This is the repository for supplementary files from:
H. T. Henry Chan, Marc A. Moesser, Rebecca K. Walters, Tika R. Malla, Rebecca M. Twidale, Tobias John, Helen M. Deeks, Tristan Johnston-Wood, Victor Mikhailov, Richard B. Sessions, William Dawson, Eidarus Salah, Petra Lukacik, Claire Strain-Damerell, David Owen, Takahito Nakajima, Katarzyna Swiderek, Alessio Lodola, Vicent Moliner, David R. Glowacki, Martin A. Walsh, Christopher J. Schofield, Luigi Genovese, Deborah Shoemark, Adrian J. Mulholland, Fernanda Duarte, Garrett M. Morris
doi: https://doi.org/10.1101/2021.06.18.446355
Here's an overview of our work:
The SARS-CoV-2 Mpro:substrate models reveal the stereochemical constraints of substrate specificity at each position from P6 through P5’. Those positions facing “into” the Mpro are spatially constrained, while the alternating positions facing “away” from Mpro are not.

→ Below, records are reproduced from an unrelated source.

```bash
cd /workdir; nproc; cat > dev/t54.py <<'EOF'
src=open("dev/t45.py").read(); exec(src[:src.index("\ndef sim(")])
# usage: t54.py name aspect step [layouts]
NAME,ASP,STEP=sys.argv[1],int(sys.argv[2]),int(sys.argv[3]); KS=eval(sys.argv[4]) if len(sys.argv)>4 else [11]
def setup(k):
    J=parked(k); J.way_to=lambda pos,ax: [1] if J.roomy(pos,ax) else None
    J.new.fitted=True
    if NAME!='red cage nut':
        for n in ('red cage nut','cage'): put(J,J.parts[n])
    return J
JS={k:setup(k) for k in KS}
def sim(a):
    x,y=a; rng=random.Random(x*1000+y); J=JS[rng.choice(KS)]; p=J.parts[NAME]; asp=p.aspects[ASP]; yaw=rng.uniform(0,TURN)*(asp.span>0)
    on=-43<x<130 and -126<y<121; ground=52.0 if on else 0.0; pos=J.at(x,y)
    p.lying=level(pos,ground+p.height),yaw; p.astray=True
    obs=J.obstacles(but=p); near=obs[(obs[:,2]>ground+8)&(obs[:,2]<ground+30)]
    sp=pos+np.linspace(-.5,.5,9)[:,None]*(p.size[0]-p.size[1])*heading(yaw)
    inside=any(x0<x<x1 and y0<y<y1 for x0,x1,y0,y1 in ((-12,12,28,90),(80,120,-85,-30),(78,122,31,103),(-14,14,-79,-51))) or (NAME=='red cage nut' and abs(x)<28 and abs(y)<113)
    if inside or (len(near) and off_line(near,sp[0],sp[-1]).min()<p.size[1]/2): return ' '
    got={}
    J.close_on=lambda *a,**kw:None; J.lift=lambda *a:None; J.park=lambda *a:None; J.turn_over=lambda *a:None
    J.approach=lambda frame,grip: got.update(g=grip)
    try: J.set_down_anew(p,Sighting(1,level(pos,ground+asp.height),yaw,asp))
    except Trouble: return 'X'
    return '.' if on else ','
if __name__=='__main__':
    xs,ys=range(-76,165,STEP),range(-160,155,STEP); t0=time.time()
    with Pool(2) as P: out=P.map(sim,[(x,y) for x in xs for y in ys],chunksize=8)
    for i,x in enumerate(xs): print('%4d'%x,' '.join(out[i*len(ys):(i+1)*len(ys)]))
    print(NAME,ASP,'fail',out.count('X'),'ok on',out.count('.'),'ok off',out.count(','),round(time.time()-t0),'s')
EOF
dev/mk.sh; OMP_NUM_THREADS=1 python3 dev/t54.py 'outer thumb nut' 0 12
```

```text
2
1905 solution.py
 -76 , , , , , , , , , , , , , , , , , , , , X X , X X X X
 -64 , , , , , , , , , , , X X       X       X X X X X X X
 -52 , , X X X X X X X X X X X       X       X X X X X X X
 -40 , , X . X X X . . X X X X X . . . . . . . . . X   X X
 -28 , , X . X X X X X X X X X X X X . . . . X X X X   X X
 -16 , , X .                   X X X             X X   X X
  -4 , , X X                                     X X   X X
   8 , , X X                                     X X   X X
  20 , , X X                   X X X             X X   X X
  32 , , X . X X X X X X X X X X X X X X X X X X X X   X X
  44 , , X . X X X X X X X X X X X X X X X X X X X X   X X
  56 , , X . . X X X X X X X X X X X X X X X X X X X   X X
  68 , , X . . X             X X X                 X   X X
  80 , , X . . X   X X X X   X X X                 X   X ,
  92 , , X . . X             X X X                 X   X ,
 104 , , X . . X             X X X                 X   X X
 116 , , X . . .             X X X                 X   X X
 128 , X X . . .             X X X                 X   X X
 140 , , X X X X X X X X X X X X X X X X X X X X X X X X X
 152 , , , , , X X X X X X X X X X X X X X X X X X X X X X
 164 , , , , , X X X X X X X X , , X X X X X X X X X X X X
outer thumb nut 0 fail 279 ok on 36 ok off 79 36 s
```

Here is a grid image of the 2q6g crystal structure (SARS-CoV Mpro H41A + T S A V L Q - S G F R K in pink) and the 11 energy minimized models of SARS-CoV-2 Mpro and the 11 native cleavage sites in orange.
Our work has greatly benefited from the publicly-available X-ray crystal structures of SARS-CoV-2 Mpro at the PDB and Diamond Light Source's XChem fragment screen.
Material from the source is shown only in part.